Forget the the tightly-scripted media interview complete with tears, or the full Woman's Weekly spread. Kim Dotcom's approach is more hands-on. He may be a squillionaire (even if most of his assets have been seized), but the image he presents is one of a guy who just wants to have some fun.
Inviting a tech-savvy and connected internet geek to have a swim with him over the weekend was a stroke of genius. This move guaranteed that the event would go viral over social media and would then hit the mainstream media.
Now he's on a charm offensive, turning up last night to the filming of the last ever episode of Media 7, and tonight he's the guest speaker at a public meeting in Coatesville.
To top things off for Dotcom, he's had another win in the courts, with a High Court judge today ruling that the warrants obtained for the raid on Dotcom's house were invalid.
I don't know much about Dotcom, other than what I see or read in the media. It's safe to say, though, that's he's not your average multi-millionaire. The enormous mansion, the fast cars, the crazy antics, are all part of a larger-than-life persona. It's a picture that clashes with the one the US government wants us to believe. In the eyes of the United States government, Dotcom is little better than a Bond super-villain, being the brain behind a vast criminal conspiracy that involves racketeering, copyright infringement and money laundering.
However, the battle over Dotcom's future (a New Zealand mansion or a US jail) won't be determined by the number of Twitter followers he can amass. He will be pleased, then, that he seems to be winning most of the legal battles to date.
Today's ruling by Justice Winkelmann found that the warrants obtained by police in their farcical raid on the Dotcom mansion were illegal, because they did not adequately describe the nature of the offences to which they were related.
Justice Winkelmann also ruled that because the warrants were expressed to capture a broad range of materials, some of which would inevitably be irrelevant to the investigation, the warrants were invalid.

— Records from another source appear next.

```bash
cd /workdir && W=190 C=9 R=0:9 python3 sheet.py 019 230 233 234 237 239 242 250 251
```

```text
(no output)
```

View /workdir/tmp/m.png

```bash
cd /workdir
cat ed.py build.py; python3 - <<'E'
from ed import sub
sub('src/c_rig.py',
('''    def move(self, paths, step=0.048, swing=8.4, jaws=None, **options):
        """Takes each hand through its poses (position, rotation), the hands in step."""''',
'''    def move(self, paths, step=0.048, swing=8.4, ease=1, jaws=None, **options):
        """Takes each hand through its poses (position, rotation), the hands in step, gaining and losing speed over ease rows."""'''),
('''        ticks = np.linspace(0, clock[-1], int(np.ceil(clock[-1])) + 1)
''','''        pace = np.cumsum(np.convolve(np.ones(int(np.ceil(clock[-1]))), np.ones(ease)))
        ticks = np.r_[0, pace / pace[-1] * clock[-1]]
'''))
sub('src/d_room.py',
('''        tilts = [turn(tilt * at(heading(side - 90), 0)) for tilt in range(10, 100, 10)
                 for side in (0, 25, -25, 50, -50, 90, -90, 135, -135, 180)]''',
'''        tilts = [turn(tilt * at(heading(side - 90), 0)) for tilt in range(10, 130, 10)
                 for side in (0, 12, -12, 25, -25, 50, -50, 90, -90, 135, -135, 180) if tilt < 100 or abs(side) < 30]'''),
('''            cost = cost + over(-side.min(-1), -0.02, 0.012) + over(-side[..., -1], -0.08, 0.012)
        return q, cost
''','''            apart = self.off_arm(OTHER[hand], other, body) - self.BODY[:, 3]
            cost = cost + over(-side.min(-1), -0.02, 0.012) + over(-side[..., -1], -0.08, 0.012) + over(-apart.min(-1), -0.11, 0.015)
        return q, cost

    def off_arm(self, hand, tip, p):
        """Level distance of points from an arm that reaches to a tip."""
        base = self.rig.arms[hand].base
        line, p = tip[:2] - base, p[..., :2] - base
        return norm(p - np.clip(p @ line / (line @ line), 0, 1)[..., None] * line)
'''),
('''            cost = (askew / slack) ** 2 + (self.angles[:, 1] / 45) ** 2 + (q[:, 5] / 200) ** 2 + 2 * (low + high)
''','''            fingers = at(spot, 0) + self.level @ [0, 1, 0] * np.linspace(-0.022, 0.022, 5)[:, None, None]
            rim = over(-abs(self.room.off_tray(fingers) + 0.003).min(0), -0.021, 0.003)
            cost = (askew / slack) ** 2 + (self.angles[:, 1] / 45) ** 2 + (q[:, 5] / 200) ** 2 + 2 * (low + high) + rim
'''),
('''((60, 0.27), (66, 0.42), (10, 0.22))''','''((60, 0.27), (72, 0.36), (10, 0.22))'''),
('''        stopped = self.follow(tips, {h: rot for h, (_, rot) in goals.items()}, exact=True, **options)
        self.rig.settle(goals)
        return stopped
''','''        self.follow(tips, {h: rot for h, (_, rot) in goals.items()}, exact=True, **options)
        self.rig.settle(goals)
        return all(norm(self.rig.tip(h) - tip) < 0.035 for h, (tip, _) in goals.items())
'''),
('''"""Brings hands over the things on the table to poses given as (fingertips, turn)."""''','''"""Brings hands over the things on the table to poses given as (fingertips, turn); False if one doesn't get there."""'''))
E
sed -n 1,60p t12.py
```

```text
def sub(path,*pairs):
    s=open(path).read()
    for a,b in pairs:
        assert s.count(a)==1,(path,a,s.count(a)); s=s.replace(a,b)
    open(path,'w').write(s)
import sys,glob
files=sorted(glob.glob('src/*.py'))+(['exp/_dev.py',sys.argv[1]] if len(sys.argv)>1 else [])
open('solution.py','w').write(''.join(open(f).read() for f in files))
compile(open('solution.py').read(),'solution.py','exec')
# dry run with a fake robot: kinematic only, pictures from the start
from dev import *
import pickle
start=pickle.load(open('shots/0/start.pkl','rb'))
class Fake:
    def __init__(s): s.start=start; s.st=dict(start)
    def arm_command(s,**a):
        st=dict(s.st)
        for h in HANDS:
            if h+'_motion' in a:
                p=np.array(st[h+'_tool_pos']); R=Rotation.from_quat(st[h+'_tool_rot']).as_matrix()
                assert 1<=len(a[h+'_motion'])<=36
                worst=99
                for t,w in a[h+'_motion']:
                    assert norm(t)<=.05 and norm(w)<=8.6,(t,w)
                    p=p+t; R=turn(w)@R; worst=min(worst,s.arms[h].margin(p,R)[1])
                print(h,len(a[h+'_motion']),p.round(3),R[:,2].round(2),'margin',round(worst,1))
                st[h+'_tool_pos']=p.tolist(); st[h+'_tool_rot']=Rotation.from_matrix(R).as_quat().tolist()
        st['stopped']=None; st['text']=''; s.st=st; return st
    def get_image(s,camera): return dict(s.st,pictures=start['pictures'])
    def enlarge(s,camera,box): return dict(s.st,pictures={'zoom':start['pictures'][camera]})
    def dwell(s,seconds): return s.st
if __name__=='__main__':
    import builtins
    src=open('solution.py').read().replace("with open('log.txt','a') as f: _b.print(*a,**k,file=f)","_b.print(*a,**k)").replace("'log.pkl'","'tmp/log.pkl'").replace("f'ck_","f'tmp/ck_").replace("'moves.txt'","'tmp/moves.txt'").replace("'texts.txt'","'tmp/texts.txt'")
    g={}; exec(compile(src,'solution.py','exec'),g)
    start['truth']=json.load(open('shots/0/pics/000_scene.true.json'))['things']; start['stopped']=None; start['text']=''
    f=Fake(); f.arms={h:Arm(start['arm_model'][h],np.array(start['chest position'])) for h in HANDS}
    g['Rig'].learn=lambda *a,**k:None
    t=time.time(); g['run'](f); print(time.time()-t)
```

The judge went on to suggest that the police ought to have sought conditions in relation to the warrants, setting out how the evidence could be dealt with. Presumably such conditions would have assisted police and FBI agents, ensuring they knew exactly what the scope of their authority was.
Justice Winkelmann also ruled that the release of cloned hard drives by police to the FBI was in breach of the Solicitor-General's direction under section 49(2) of the Mutual Assistance in Criminal Matters Act 1982. That direction stated that items seized were to remain with the Commissioner of Police until further direction. The lawyers for the Crown tried to argue that Dotcom and his fellow plaintiffs consented to the release to the FBI of the material, but the judge did not accept this argument.
The judge ruled that the Crown must seek the return of the cloned material from the FBI, and must appoint an independent lawyer to determine which evidence is relevant and which is irrelevant. Relevant material will then be provided to the US authorities.
The judge declined to rule on the admissibility of any evidence in proceedings. Those matters will be heard next week.
But by obtaining an order that evidence was obtained by unlawful means, the plaintiffs have given themselves a fighting chance of having some or all of the evidence secured via the warrants ruled inadmissible. On the other hand, the Crown will argue that any technical irregularities in the warrants were not fatal, and that while the process was flawed the evidence itself is able to be used by police. It might turn out that this victory by Dotcom, while embarrassing to police, means very little.
The onus is on the police to get their warrants right, but in reading through the judge's reasoning, particularly in relation to the judgements officers are expected to make at the scene in determining whether something is relevant or not, it is difficult not to have some sympathy for the role of the humble police officer who has to make an on-the-spot call.
On the other hand, the words of Lord Camden in Entinck v Carrington  EWHC KB J98 still ring loud in the ears of our judiciary:
The great end, for which men entered into society, was to secure their property. That right is preserved sacred and incommunicable in all instances, where it has not been taken away or abridged by some public law for the good of the whole. The cases where this right of property is set aside by private law, are various. Distresses, executions, forfeitures, taxes etc are all of this description; wherein every man by common consent gives up that right, for the sake of justice and the general good. By the laws of England, every invasion of private property, be it ever so minute, is a trespass. No man can set his foot upon my ground without my license, but he is liable to an action, though the damage be nothing; which is proved by every declaration in trespass, where the defendant is called upon to answer for bruising the grass and even treading upon the soil. If he admits the fact, he is bound to show by way of justification, that some positive law has empowered or excused him. The justification is submitted to the judges, who are to look into the books; and if such a justification can be maintained by the text of the statute law, or by the principles of common law. If no excuse can be found or produced, the silence of the books is an authority against the defendant, and the plaintiff must have judgment.Judges will always construe the rights of police and law enforcement agencies very narrowly. The judgment in this case appears on the face of it to be consistent with that line of reasoning, even if to some it will appear as if the errors in the warrants were "mere technicalities".